The Millionaire Next Door is a phenomenal book that explodes myths about how wealth is acquired and how wealth is preserved.
Authors Thomas J. Stanley and William D. Danko developed a significant set of original data (through surveys and interviews) with American Millionaires. Through this research, the authors identified seven common factors common to many millionaires.
The authors posit a concept of Prodigious Accumulators of Wealth (PAWs), Under Accumulators of Wealth (UAW), and Average Accumulators of Wealth (AAW). I like this frame of reference because it shifts thinking away from projecting status and the appearance of wealth and towards actually building wealth.

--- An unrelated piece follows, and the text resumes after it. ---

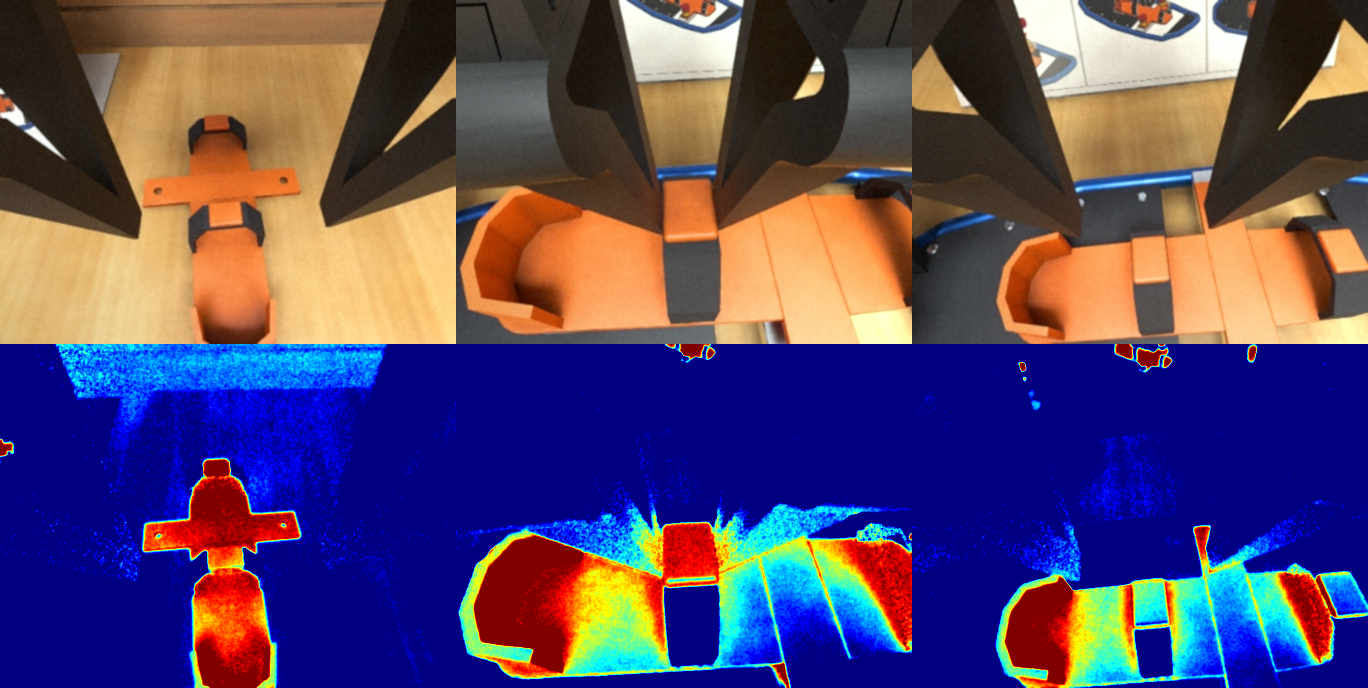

Building wealth is a function of having a good “offense” and a good “defense.” Offense is your earning power; defense is your ability to save (and not blow through) all the money that enters your life. Naturally, PAWs have both a great offense and great defense.
The authors stress that the media projects a hyper-consuming “millionaire lifestyle” that is completely different from the way the majority of millionaires acquire, grow, and preserve their wealth. The lavish and excessive lifestyle of superstar singers and athletes does not represent how wealth is built; the athletes and entertainers are outliers that represent a small fraction of America’s wealthy.
Indeed, according to The Millionaire Next Door, many people projecting wealth actually are heavily in debt.
I read The Millionaire Next Door in my early twenties, and Stanly and Danko’s book dramatically shifted my thinking about how to build wealth, achieve financial independence, and make my own decisions about how to spend money. That’s why it’s one of the key books I recommend on the path to financial independence. Get a copy from your local library.